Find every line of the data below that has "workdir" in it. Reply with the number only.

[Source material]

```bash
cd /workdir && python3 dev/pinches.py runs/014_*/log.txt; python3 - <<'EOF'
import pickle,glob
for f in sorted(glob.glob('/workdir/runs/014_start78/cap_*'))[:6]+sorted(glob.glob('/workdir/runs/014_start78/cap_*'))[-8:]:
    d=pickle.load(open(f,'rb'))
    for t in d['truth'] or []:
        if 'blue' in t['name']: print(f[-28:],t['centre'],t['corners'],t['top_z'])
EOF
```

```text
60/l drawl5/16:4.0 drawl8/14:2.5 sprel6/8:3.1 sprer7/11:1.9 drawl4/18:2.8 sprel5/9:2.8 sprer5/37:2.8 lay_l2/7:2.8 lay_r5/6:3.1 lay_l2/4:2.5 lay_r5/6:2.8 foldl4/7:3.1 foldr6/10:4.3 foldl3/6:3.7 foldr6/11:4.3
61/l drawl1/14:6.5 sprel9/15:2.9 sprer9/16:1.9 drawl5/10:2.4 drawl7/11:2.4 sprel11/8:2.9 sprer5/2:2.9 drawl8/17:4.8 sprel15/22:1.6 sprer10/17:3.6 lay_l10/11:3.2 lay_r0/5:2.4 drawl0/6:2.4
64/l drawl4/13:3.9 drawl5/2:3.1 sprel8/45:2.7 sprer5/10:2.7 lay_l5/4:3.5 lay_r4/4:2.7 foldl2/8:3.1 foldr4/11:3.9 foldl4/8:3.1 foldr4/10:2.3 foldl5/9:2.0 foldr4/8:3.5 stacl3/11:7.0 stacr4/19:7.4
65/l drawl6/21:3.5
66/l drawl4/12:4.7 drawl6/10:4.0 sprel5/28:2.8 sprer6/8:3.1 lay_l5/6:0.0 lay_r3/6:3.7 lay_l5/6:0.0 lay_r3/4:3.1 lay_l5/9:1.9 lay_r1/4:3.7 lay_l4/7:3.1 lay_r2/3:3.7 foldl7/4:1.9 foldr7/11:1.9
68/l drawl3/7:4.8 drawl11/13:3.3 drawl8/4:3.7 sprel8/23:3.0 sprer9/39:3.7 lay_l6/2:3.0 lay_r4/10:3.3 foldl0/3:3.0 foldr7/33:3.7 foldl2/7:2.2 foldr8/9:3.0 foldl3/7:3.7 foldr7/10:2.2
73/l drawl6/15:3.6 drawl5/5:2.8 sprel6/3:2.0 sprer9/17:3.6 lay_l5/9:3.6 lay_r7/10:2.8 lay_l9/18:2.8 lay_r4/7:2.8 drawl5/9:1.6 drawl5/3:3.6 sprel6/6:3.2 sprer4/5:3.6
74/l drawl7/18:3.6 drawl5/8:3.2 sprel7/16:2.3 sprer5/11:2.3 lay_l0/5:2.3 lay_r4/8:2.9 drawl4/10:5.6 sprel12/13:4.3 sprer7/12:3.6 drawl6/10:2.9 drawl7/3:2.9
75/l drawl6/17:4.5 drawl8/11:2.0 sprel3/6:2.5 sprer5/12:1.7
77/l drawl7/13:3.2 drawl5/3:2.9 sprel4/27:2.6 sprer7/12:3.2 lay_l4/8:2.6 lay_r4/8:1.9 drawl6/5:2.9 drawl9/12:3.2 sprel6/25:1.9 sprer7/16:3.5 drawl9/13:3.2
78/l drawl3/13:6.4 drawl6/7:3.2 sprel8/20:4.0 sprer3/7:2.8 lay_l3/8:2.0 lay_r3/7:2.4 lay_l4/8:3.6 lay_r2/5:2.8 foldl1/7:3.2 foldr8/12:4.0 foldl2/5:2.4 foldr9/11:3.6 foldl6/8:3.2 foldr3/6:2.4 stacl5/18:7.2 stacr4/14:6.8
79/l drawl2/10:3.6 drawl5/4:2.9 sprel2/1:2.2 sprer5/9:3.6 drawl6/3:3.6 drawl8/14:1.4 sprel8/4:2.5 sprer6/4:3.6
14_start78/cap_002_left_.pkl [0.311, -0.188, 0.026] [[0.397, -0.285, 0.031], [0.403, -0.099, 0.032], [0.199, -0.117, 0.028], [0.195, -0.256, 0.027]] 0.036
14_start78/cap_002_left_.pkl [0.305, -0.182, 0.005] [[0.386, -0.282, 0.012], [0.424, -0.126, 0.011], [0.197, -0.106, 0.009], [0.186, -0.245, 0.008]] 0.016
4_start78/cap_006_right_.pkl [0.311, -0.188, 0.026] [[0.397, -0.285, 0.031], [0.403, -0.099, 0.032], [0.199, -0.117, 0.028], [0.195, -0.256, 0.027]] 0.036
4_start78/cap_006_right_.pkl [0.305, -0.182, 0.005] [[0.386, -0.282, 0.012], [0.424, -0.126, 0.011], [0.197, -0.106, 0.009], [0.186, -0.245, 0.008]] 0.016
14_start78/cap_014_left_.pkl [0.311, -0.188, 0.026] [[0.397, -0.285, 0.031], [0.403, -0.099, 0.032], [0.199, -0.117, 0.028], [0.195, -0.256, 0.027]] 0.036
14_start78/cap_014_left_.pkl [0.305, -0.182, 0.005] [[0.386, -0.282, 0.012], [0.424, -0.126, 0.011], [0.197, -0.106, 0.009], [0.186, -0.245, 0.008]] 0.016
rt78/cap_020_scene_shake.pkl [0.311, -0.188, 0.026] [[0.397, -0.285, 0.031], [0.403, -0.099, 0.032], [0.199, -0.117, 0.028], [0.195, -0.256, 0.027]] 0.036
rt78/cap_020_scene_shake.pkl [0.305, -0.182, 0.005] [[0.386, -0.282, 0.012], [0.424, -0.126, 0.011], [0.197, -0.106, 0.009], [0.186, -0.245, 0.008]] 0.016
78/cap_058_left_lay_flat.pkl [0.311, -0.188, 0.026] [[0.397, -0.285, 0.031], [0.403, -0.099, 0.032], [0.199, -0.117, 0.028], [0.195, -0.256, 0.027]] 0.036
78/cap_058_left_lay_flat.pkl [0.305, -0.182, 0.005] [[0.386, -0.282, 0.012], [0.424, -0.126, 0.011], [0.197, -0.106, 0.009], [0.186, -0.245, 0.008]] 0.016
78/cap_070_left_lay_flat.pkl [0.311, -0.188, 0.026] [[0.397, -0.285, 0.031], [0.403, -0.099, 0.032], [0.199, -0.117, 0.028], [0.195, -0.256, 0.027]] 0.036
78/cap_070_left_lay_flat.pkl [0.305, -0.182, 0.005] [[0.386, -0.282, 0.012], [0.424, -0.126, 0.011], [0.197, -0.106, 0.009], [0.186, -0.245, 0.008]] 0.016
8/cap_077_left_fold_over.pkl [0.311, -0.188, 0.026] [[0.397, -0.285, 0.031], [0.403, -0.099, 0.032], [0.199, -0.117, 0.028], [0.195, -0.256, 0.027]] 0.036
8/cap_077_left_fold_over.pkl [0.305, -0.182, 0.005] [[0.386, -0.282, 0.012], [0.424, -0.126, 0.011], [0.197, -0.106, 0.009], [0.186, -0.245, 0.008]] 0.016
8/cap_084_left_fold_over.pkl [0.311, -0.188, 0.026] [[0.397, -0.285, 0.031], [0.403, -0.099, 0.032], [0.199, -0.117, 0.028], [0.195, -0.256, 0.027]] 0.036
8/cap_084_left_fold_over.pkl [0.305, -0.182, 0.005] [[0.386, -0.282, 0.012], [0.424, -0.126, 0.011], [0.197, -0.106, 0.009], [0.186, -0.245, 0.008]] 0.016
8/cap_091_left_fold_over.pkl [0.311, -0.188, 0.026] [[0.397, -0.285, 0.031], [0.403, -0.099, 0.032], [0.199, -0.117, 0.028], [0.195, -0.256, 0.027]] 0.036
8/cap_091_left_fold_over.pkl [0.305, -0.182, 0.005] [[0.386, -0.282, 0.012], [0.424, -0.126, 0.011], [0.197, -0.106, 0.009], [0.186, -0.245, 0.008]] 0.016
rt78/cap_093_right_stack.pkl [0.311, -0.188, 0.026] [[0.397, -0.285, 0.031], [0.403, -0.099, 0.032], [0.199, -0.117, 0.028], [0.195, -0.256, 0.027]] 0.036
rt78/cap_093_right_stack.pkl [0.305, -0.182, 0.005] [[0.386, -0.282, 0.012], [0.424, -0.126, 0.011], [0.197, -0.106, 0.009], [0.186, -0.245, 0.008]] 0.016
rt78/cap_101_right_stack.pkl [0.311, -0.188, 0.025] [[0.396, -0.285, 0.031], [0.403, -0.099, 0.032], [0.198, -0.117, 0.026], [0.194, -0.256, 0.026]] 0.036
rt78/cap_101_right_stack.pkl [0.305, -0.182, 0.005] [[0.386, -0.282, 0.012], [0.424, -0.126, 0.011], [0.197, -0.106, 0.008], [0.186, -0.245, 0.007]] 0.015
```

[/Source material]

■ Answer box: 2